The last Worksheet concerns Bishops, whose ministry by the Lord’s will structures the communion of the Church. How should it be renewed and promoted in order to be exercised in a manner appropriate to a synodal Church? Most of us here are bishops. This question cannot but challenge us in a particular way, because the answer will have a direct impact on our everyday lives, on the way we manage our time, on the priorities of our agenda, on the expectations of the People of God towards us, and on the way we conceive our mission.

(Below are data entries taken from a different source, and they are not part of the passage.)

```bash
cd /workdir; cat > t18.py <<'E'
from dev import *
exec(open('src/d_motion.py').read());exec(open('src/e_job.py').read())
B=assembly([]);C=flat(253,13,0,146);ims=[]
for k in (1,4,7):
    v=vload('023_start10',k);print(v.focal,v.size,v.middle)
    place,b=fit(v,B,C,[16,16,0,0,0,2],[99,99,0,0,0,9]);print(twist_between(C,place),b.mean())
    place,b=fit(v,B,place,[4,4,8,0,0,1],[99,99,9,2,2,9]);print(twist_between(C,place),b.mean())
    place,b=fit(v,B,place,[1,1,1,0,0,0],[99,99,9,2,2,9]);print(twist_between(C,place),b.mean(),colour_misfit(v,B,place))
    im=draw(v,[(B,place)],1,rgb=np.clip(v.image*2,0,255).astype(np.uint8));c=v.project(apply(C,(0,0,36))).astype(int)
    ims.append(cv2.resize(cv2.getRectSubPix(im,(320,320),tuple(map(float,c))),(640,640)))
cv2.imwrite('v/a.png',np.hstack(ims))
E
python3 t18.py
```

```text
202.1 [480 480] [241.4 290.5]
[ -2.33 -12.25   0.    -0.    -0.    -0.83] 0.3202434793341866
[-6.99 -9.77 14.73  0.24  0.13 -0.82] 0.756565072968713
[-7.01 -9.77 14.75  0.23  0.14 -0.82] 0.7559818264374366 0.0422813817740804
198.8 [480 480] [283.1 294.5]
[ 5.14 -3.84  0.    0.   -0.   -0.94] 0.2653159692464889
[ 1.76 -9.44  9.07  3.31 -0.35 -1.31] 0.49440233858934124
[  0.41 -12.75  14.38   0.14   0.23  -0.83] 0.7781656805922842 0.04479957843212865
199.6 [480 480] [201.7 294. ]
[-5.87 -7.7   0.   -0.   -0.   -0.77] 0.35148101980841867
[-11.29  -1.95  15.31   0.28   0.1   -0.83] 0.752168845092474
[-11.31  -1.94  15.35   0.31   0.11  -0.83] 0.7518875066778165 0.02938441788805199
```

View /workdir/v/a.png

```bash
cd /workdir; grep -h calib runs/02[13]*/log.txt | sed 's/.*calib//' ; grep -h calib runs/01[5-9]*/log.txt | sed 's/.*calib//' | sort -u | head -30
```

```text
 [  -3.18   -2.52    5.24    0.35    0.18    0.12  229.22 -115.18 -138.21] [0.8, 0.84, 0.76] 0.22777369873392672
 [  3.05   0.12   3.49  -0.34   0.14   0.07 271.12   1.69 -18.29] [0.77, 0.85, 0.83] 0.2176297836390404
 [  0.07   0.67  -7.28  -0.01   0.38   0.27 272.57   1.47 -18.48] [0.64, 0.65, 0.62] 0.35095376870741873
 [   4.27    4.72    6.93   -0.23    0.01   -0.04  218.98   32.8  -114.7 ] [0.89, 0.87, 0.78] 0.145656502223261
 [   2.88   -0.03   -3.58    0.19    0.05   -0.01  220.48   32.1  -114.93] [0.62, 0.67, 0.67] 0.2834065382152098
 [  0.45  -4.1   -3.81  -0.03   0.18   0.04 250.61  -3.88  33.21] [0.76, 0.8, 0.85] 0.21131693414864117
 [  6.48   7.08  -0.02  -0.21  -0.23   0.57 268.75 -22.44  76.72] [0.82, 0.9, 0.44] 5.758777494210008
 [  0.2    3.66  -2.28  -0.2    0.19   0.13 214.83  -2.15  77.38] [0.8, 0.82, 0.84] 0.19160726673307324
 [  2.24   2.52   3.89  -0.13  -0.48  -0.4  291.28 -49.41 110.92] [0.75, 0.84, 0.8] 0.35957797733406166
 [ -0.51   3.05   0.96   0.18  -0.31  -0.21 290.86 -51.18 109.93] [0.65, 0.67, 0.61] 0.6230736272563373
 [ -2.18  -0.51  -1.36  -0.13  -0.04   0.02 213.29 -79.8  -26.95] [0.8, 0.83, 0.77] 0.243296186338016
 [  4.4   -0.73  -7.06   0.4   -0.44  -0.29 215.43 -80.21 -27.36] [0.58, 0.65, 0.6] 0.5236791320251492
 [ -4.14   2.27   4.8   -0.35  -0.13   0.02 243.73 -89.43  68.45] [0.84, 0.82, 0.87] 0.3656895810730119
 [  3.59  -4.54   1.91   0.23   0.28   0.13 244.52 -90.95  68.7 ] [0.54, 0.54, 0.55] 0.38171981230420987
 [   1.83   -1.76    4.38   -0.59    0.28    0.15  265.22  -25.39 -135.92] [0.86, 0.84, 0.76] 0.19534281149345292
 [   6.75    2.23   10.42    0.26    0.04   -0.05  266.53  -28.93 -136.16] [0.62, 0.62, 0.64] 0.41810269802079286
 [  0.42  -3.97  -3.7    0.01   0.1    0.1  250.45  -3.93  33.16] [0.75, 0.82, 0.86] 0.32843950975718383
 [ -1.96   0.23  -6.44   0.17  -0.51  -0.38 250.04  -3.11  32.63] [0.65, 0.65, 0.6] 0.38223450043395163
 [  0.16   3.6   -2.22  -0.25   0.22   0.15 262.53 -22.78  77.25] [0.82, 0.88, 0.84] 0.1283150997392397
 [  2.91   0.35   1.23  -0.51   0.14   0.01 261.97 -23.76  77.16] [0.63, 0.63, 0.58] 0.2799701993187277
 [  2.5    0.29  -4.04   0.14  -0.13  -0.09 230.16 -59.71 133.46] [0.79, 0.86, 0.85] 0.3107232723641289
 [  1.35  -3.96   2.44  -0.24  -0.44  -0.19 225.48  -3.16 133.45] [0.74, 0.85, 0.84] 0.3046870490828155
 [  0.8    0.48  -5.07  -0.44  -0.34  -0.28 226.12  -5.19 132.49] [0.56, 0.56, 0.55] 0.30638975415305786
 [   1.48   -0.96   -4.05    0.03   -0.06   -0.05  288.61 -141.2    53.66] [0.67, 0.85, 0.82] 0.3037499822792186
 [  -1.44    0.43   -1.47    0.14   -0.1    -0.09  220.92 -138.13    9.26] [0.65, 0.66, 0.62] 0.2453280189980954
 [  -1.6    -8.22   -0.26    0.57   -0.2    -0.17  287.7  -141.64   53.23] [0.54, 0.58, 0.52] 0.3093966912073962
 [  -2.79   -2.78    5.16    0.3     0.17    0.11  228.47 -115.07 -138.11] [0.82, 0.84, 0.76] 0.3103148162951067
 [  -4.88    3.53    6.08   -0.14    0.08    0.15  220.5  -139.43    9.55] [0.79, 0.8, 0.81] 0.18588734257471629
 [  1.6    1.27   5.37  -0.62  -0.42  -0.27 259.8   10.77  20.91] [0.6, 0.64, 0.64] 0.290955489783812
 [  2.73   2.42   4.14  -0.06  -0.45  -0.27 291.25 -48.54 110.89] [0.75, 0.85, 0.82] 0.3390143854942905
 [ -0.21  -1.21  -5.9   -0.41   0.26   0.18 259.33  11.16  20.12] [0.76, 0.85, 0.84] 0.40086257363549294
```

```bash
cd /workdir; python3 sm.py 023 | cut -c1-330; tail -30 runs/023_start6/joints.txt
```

We must be well aware of the degree and intensity of our involvement. And when we are so involved in a particular question or reality, we need even more the courage to take a step back to authentically listen to others, make room within ourselves for their word and ask what the Spirit is suggesting to us through them. This applies to the way we listen to those who are not bishops and who are therefore bearers of a different point of view, but also to other bishops because, in the end, each of us has his own way of being a bishop. Sharing our own experience of episcopacy and how this has changed over time, can be of great help.

Making space for each other's words is a focus that we must continue to cultivate in these days, as the method of conversation in the Spirit becomes more familiar to us. Facilitators report that on average Circuli Minores have a harder time during the second round. This is precisely the moment when each person is called upon for a moment to put aside their point of view, their own thinking, in order to pay attention to the resonances that listening to others arouses within them. It is not a prolongation of the first round, but an opportunity to open to something new, something we may never have thought of in that way. This is the gift the Spirit has in store for each of us. The same attention to listening must then continue during the General Congregations: as we have often been reminded in the past few days, free interventions should express the resonances with the insights shared by the groups immediately before. For this reason, it will be important that more and more the reports of the Circuli Minores and the interventions of the rapporteurs present the points of convergence and divergence, but above all the questions to be explored and the proposals for concrete steps to be taken during the coming year.

As you have seen, in this Module we touch on some of the key points of our Synod. Let us not give hasty answers that do not consider all the aspects of these difficult questions. We have theologians we can consult, and we have time to pray and deepen the questions we identify now in order to come to a conclusion in the second session of October 2024.

I thank the Lord for each one of us, for our personal experience, for living our ministry, for walking with Christ in the times which are ours. I also thank those who help us carry on this reflection: Mother Ignazia Angelini with her biblical insights, Prof. Carlos Galli with theological insights, and those who will offer their testimonies after them. They help us to go deeper into the themes and questions and, above all, to frame them. In light of what we hear in this introductory session, everyone can revise the speech they had prepared for the first round of Circuli Minores this afternoon.

I wish each of us and all of us as an Assembly a time of fruitful listening to the Spirit.